小説

『闇の向こうまで』竹野まよ(『耳なし芳一』(山口県下関市))

 浜辺へとつながる砂利道だった。芳一の草履の下で、いびつな石が音を立てて不規則に跳ね返り闇の向こうへと消えていく。芳一は足を止め、お守りを握りしめた。ぬばたまの音は、闇に囚われていた自分を、か細い足が踏みしめているこの場所に引き戻した。潮風が頬をなでる。感覚が徐々に研ぎ澄まされていく。体の不自由さとは裏腹に、水面に投げこまれた小石が生み出す波紋のように世界が広がり、コントロールされた昂揚が眼力の代わりとなっていった。再び歩き出した足取りは力強かった。風がそよぎ、草葉が分かれ、覆い被さっていた木々が月の光を通し、進むべき道を示した。
「あのときとは違う。」
平家の生き様への畏敬の念が芳一の足を進ませた。定められた運命に、自分の力を使い果たそうともがく姿を見た。一人の生き方が別の人の生き方を変える妙を見た。刹那の命が抱いた夢の何と尊いことか。それを今、自分ならば伝えられる。
 芳一は冷たい石の上に座り、静かに大きく息を吸った。
「月が隠れる。」
芳一の体に不気味な寒気が走った。しかし、すでに覚悟を決めた芳一にとって、その悪寒はむしろ肉体の存在を忘れるために必要な感覚だった。月は突然、光を失い、赤黒い石へと変わり果てた。闇夜に浮かぶその姿は痛々しくもたくましく息づいていた。
「さあ、始めよう。」
深く息を吐くと、琵琶をひと掻きした。

うたが見つめる先に銅色の月が浮かび上がった。静けさの向こうから琵琶の音が独特の迫力を持って響いてきた。張りのある声は聞き覚えのある芳一に違いなかった。うたは懐かしさに胸が詰まり、祈るように空を見つめた。その目に映る月は芳一の姿だった。

 沖から黒々とした波が打ち寄せ、芳一のすぐそばまで迫ってきた。芳一は微動だにせず吟じ続けた。

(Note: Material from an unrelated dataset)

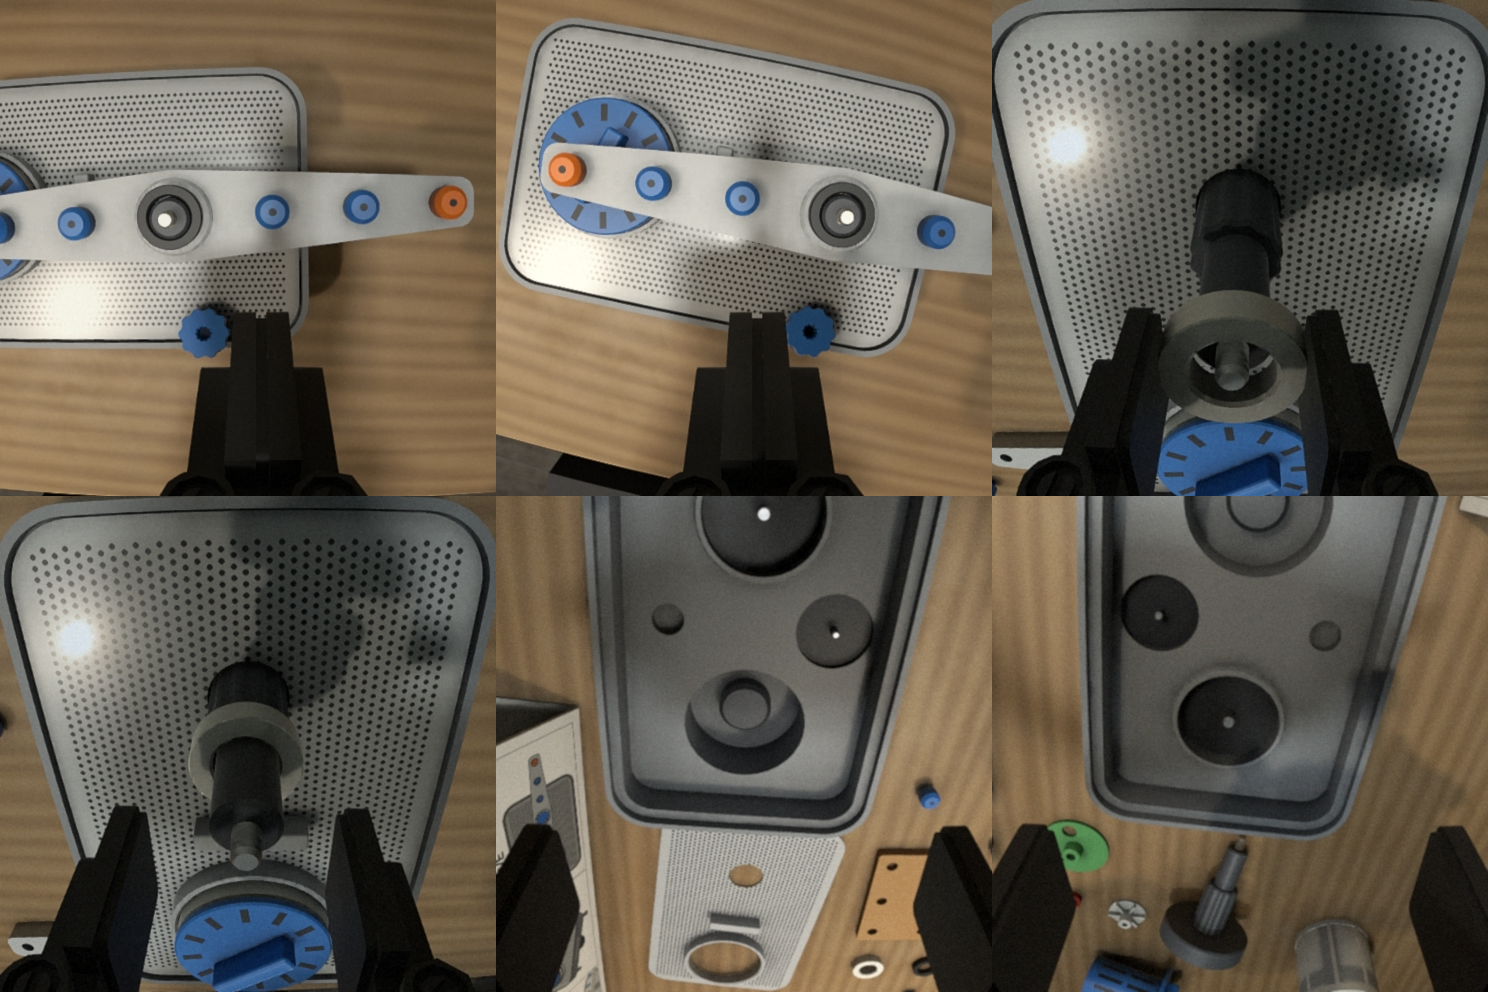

冷たい海の底に沈み凍り付いた魂が、その語りに耳を傾けた。芳一は一人一人の生き様を見せ、その者になって心を震わせた。そして、生き尽くした姿を称えた。混沌とした深い淵に、わずかな流れが生まれた。少しずつ、淀んだ水が澄み始めた。やがて魂に月光が届き、天へと導くだろう。芳一にできることはここまでだった。
 芳一は琵琶を抱えたまま力尽きた。全ての音という音が消え、薄氷のような水平線が広がった。

 気づくと、満月に輝く草むらだった。芳一はすっくと立ちあがり、おもむろに赤い袋からぬばたまを掌にこぼすと、辺りに蒔き散らした。その体に誰かがしがみついた。二人を取り囲むようにひおうぎのオレンジの花が一面、鮮やかに揺れていた。